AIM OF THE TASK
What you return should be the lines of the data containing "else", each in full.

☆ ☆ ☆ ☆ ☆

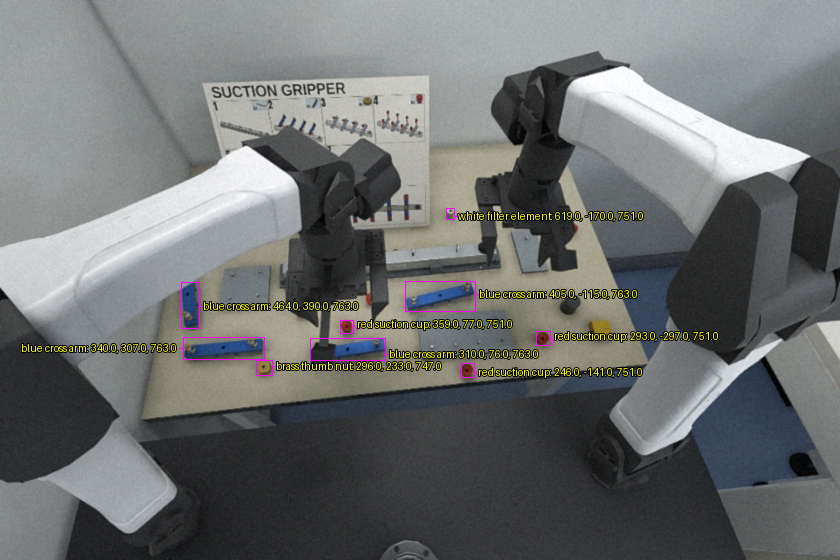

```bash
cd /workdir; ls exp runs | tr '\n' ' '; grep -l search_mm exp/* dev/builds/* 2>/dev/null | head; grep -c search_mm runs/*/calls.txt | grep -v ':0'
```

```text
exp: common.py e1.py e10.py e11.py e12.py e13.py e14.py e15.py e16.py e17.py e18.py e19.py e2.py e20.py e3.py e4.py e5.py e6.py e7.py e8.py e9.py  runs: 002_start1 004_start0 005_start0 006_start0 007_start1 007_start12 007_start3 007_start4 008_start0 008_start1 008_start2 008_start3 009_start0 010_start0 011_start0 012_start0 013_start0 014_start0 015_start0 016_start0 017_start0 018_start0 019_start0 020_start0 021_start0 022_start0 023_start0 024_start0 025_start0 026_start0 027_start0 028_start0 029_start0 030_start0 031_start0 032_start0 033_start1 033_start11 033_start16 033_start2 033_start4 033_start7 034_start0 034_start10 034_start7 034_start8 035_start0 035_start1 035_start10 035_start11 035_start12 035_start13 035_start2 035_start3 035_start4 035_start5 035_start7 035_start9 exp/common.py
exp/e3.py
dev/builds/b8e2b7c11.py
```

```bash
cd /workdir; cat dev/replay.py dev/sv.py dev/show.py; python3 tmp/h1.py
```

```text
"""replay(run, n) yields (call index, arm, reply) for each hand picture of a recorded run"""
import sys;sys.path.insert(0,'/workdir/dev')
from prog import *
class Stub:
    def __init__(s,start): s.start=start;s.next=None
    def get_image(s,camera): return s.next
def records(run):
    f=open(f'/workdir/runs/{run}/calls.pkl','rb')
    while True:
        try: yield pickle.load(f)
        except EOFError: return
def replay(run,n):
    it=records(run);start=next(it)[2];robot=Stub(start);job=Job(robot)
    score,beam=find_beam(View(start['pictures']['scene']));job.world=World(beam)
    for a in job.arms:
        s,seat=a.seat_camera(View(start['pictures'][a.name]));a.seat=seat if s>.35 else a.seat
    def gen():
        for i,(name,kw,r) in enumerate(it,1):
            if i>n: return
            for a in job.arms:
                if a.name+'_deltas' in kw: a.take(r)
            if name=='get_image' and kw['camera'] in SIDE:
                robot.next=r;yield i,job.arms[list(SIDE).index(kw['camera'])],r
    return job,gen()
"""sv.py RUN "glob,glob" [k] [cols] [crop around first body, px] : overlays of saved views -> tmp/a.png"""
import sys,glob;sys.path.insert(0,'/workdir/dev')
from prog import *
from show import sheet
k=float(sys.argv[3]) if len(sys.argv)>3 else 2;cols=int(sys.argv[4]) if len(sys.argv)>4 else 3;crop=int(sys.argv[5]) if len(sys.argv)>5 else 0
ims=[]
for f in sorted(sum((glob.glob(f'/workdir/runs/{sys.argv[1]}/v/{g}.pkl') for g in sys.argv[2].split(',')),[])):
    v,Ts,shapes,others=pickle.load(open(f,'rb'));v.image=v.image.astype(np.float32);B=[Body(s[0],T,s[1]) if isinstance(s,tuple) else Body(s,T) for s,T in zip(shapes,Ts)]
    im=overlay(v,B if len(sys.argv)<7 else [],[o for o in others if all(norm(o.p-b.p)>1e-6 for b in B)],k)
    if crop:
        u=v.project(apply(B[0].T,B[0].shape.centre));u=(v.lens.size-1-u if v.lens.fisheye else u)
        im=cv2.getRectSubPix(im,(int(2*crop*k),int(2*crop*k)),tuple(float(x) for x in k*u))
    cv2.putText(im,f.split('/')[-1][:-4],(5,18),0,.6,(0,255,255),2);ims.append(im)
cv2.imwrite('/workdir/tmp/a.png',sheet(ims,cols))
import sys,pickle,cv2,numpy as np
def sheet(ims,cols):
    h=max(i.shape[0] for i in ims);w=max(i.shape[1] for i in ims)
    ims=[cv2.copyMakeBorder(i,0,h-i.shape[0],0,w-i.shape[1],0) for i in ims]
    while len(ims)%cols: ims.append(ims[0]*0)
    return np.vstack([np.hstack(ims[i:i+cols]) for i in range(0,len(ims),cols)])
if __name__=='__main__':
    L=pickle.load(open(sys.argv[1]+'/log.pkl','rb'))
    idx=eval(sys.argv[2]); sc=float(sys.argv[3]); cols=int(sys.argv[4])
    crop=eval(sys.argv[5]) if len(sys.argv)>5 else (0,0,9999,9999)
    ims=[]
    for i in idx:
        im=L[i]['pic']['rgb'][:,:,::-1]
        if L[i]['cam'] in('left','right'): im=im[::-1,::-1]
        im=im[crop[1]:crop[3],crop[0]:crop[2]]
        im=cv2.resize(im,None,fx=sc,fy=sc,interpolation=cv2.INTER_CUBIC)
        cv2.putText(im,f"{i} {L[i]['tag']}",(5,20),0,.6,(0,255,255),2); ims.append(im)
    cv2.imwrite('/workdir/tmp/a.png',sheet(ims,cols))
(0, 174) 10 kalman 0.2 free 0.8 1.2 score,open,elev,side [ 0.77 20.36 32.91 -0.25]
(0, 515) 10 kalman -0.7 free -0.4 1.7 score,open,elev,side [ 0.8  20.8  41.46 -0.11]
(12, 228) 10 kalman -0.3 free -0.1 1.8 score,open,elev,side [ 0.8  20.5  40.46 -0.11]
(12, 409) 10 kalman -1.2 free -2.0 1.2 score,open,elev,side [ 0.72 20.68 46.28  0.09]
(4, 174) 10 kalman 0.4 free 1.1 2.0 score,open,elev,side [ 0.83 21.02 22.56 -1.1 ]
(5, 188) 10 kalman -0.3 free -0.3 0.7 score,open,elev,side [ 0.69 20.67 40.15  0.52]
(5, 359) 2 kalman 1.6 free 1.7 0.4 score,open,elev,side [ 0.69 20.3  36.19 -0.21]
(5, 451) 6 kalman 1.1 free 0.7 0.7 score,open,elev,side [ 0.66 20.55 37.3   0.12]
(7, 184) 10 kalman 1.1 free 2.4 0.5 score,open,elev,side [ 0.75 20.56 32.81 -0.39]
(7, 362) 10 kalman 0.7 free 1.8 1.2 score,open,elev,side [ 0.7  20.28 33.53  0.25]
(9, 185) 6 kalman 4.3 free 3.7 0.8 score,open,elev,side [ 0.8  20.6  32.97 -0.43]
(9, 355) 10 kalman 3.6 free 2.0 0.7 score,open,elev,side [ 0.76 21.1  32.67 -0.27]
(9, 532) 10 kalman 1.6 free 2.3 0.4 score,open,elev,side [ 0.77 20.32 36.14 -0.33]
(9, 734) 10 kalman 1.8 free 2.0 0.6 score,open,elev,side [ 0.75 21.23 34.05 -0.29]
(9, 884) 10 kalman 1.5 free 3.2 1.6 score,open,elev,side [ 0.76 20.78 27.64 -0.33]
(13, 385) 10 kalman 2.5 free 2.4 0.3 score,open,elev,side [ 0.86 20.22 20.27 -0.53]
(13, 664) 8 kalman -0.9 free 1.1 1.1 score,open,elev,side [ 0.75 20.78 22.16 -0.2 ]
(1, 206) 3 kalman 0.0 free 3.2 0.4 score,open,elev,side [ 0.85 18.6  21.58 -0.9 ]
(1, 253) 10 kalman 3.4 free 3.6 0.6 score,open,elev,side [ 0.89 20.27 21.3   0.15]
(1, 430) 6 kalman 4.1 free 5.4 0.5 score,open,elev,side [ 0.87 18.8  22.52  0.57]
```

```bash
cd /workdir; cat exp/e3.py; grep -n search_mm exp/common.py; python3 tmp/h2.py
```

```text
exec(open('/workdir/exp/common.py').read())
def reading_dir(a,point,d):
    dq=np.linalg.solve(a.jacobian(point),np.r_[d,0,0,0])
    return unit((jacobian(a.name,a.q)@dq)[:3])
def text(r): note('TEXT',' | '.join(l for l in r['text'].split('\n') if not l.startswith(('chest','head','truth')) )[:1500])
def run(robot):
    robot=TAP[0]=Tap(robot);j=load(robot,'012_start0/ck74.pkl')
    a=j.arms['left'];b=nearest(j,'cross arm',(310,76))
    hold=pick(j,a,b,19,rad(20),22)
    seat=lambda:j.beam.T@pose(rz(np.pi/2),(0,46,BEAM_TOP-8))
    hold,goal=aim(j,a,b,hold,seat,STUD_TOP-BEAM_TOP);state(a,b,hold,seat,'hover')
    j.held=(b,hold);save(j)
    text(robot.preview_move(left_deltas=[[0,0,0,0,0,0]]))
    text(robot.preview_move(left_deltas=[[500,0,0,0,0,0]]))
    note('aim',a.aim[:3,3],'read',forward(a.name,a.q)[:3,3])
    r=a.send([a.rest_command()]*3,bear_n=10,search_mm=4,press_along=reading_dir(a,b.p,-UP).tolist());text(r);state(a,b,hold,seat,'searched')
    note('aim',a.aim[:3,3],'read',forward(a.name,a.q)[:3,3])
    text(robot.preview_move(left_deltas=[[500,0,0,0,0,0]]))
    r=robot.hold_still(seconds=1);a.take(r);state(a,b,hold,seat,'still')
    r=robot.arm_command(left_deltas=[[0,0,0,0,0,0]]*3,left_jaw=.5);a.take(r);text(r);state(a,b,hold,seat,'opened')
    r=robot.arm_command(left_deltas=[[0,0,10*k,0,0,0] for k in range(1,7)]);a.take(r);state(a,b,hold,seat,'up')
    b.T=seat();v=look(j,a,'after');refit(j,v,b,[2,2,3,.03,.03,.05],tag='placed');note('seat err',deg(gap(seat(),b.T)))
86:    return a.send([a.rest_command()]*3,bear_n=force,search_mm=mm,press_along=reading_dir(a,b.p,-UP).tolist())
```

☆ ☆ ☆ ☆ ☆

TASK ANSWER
        s,seat=a.seat_camera(View(start['pictures'][a.name]));a.seat=seat if s>.35 else a.seat
k=float(sys.argv[3]) if len(sys.argv)>3 else 2;cols=int(sys.argv[4]) if len(sys.argv)>4 else 3;crop=int(sys.argv[5]) if len(sys.argv)>5 else 0
    v,Ts,shapes,others=pickle.load(open(f,'rb'));v.image=v.image.astype(np.float32);B=[Body(s[0],T,s[1]) if isinstance(s,tuple) else Body(s,T) for s,T in zip(shapes,Ts)]
    im=overlay(v,B if len(sys.argv)<7 else [],[o for o in others if all(norm(o.p-b.p)>1e-6 for b in B)],k)
        u=v.project(apply(B[0].T,B[0].shape.centre));u=(v.lens.size-1-u if v.lens.fisheye else u)
    crop=eval(sys.argv[5]) if len(sys.argv)>5 else (0,0,9999,9999)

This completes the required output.